Grain Alpha-Pit traders needed

Discussion in 'Professional Trading' started by zf trader, Dec 12, 2005.

  1. I just got a call from a friend of my from Leftbridge Alberta. He is heading up a group of farmers who have formed a marketing group. I have suggested that they use the "portable alpha" approach. That is that they lock in the price of the crop for 95% of their cash flows and use 5% of cash flows as margin for a trading account that would attempt to outperform their static hedge of short grain futures and long Canadian dollars.

    To find this alpha for grains capital needs to be placed with someone in the pits who pays member rates. Does anyone know of a hedge fund or CTA or someone else who can generate alpha in down grain markets. Someone who trades a long gamma strategy would be preferable. It would also be better if they didn't get short theta.

    Finding alpha for $C should be easier as a great deal of the trade is electronic. Any help in pointing me in the direction of someone who could do this for me would be appreciated
  2. will2205


    What kind of grain are we talking about here?
  3. mcurto


  4. will2205


    Wheat, corn, beans?
  5. Thanks guys.
    They grow a lot of feed barley in Lethbridge. There is even a future for Lethbridge delivery on Winnipeg. They also grow alot of wheat and I am trying to get more information on types and usage. I farm in Ontario and things are different out west.

    They also grow pulse crops in the area but the hedging mechanism would involve OTC trading.
  6. will2205


    If they're growing spring wheat bring you business to minneapolis.
  7. ellokn


    You might want to contact the folks at the Winnipeg Grain Exchange.

    They will be happy to talk to you and neutral.
  8. I know one top notch market mind that would know of some people.

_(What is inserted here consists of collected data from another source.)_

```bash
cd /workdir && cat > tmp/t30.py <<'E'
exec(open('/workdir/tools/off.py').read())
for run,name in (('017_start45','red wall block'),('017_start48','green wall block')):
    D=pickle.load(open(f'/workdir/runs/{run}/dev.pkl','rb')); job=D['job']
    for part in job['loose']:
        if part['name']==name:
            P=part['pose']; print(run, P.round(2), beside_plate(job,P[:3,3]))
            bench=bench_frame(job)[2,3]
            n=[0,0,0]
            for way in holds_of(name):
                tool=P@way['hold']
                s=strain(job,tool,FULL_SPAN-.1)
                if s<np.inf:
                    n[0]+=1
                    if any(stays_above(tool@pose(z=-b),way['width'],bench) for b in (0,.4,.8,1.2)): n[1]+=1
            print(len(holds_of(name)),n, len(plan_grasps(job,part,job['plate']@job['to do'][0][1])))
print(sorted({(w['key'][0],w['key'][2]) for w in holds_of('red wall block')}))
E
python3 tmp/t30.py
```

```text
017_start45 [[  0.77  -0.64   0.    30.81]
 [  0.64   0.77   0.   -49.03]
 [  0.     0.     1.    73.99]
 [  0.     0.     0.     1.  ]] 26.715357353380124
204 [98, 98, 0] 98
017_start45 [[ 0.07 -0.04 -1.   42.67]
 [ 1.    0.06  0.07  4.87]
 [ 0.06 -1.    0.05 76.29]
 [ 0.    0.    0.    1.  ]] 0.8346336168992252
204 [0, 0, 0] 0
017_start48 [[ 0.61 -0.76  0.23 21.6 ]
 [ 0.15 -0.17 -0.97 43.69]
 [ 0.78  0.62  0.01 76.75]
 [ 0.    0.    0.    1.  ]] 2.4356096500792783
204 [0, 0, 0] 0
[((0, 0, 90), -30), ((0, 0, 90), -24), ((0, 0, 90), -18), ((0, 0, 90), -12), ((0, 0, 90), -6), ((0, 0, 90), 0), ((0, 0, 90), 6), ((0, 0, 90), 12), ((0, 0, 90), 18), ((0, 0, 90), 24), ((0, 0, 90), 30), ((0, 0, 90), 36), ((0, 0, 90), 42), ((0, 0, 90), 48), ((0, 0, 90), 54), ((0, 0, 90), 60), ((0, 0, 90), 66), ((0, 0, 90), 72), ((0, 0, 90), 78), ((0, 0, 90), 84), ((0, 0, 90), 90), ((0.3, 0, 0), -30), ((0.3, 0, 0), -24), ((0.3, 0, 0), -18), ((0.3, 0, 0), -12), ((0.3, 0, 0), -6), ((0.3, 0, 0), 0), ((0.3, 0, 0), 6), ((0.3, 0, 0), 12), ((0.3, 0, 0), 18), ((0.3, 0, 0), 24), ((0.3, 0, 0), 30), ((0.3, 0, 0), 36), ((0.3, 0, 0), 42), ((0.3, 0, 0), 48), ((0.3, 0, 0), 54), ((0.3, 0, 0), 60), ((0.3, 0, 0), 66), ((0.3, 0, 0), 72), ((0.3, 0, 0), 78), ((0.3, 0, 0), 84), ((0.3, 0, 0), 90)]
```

    Howard Simons is a tremendous resource for both delta hedging, and dynamic hedging and knowing the top commodity folks in the business.

    contact him at

    He may be able to help you. If not read his book, he shows over 200 ways to hedge corn and shows you how to determine the best hedge.
  9. Oh God! The dreaded "Texas Hedge"! The farmers should keep 95% of their pooled money for hedging their crops and merely use the remaining 5% to buy deep-out-of-the-money August Soybean call options at the end of March. If a "weather market" develops, the calls will explode in value and provide the "gravy" that the farmers are looking for once every 3 or 4 years.